Rupert Ex Rel. Rupert v. Stienne

528 P.2d 1013, 90 Nev. 397, 1974 Nev. LEXIS 408
CourtNevada Supreme Court
DecidedDecember 2, 1974
Docket7601
StatusPublished
Cited by152 cases

This text of 528 P.2d 1013 (Rupert Ex Rel. Rupert v. Stienne) is published on Counsel Stack Legal Research, covering Nevada Supreme Court primary law. Counsel Stack provides free access to over 12 million legal documents including statutes, case law, regulations, and constitutions.

Bluebook
Rupert Ex Rel. Rupert v. Stienne, 528 P.2d 1013, 90 Nev. 397, 1974 Nev. LEXIS 408 (Neb. 1974).

Opinion

*398 OPINION

By the Court,

Bat jer, J.;

In this consolidated appeal we are asked to reconsider this court’s announced position on interspousal and parental tort immunity. Morrissett v. Morrissett, 80 Nev. 566, 397 P.2d 184 (1964), Kennedy v. Kennedy, 76 Nev. 302, 352 P.2d 833 (1960), and Strong v. Strong, 70 Nev. 290, 267 P.2d 240, 269 (1954).

STIENNE:

This case deals with the question of responsibility for injuries to one spouse caused by the negligent operation of a motor vehicle by the other.

Beverly Stienne was injured while riding in an automobile driven by her husband, Andre Stienne. The accident resulted from a collision with a vehicle driven by Siefried Wagner. Mrs. Stienne filed suit against her spouse and Wagner for injuries she sustained in the accident. The Wagner litigation has not yet been concluded, and is not now before this court.

*399 The district court granted the respondent Andre’s motion for summary judgment based solely upon the doctrine of inter-spousal immunity as announced in Morrissett v. Morrissett, supra, and Kennedy v. Kennedy, supra, which precludes tort action by one spouse against another.
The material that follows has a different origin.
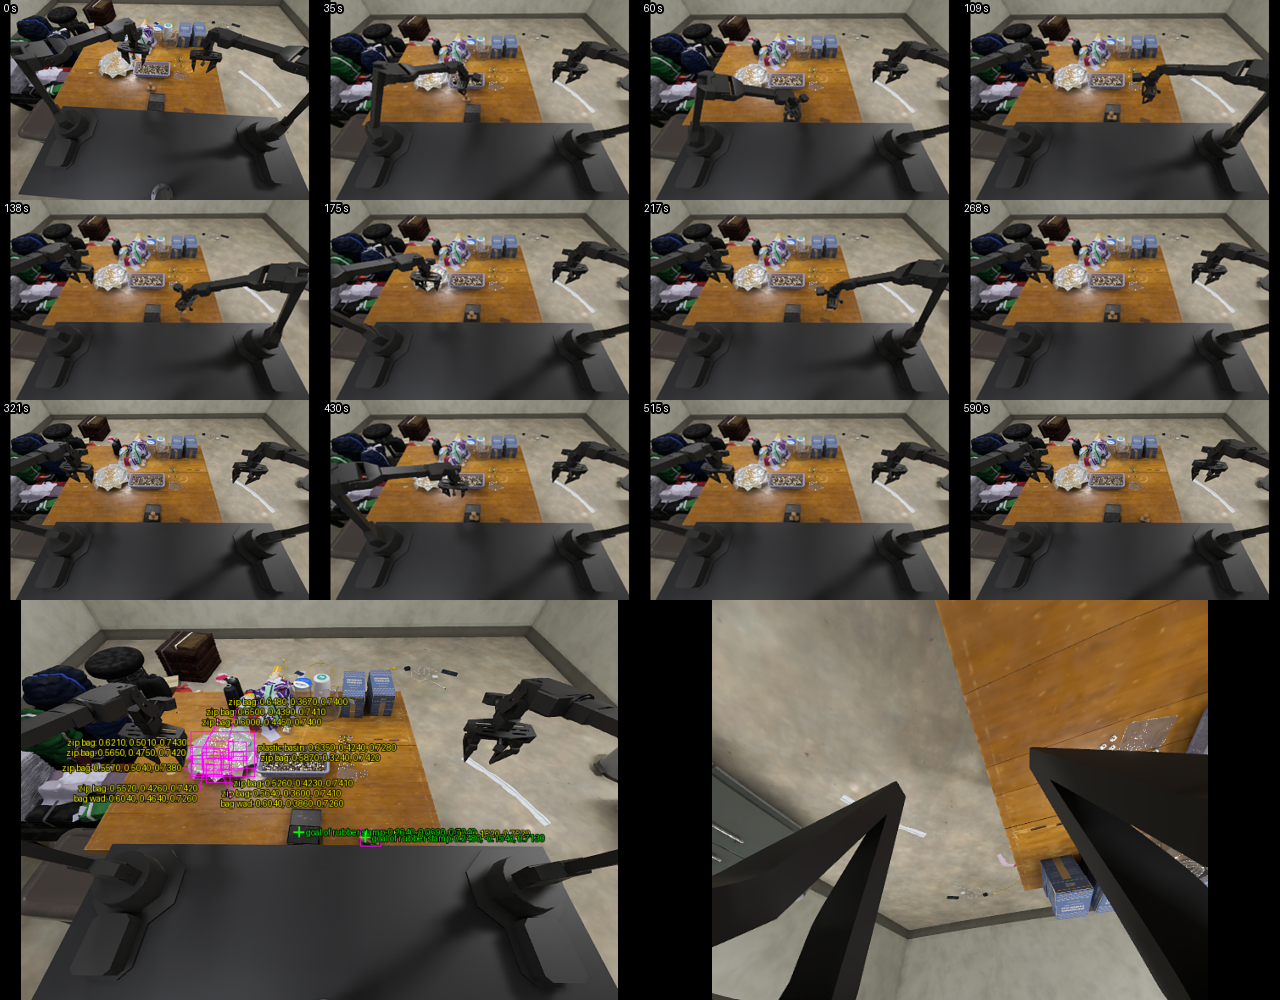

Pursuant to the provisions of NRCP 54(b), 1 the district court expressly determined that there was no just cause for delay and directed the entry of judgment. This appeal followed.

In Kennedy, this court declared that the common law rule that a wife could not sue her husband for a personal tort prevailed in Nevada in the absence of a permissive statute to the contrary, and in Morrissett said: “We feel that any change in the common law rule of interspousal immunity with respect to personal torts must be made by the legislature.” That position ignored the fact that the rule is not one made or sanctioned by the legislature, but rather is one that depends for its origin and continued viability upon the common law. Freehe v. Freehe, 500 P.2d 771, 775 (Wash. 1972). Having been created and preserved by the courts, the doctrine is subject to amendment, modification and abrogation by the courts if current conditions so dictate.

Although NRS 1.030 provides that “the common law of England so far as it is not repugnant to or in conflict with the Constitution and the laws of the United States or the constitution and laws of this state shall be the rule of decision in all courts of this state,” it does not require this court to follow forever the common law doctrines of interspousal tort immunity. Despite NRS 1.030, courts may reject the common law where it is not applicable to local conditions. In State ex rel. George v. Swift, 10 Nev. 176, 183 (1875), this court said: “// applicable to our condition and not abrogated by constitutional or statutory provision, it was, and is, binding *400 upon the courts of every State that has adopted the common law as the rule of decision. Moreover, being founded upon the gravest considerations of public policy, and expressing the wisdom derived from centuries of experience, it would seem that such a rule should not be lightly departed from.” (Emphasis added.)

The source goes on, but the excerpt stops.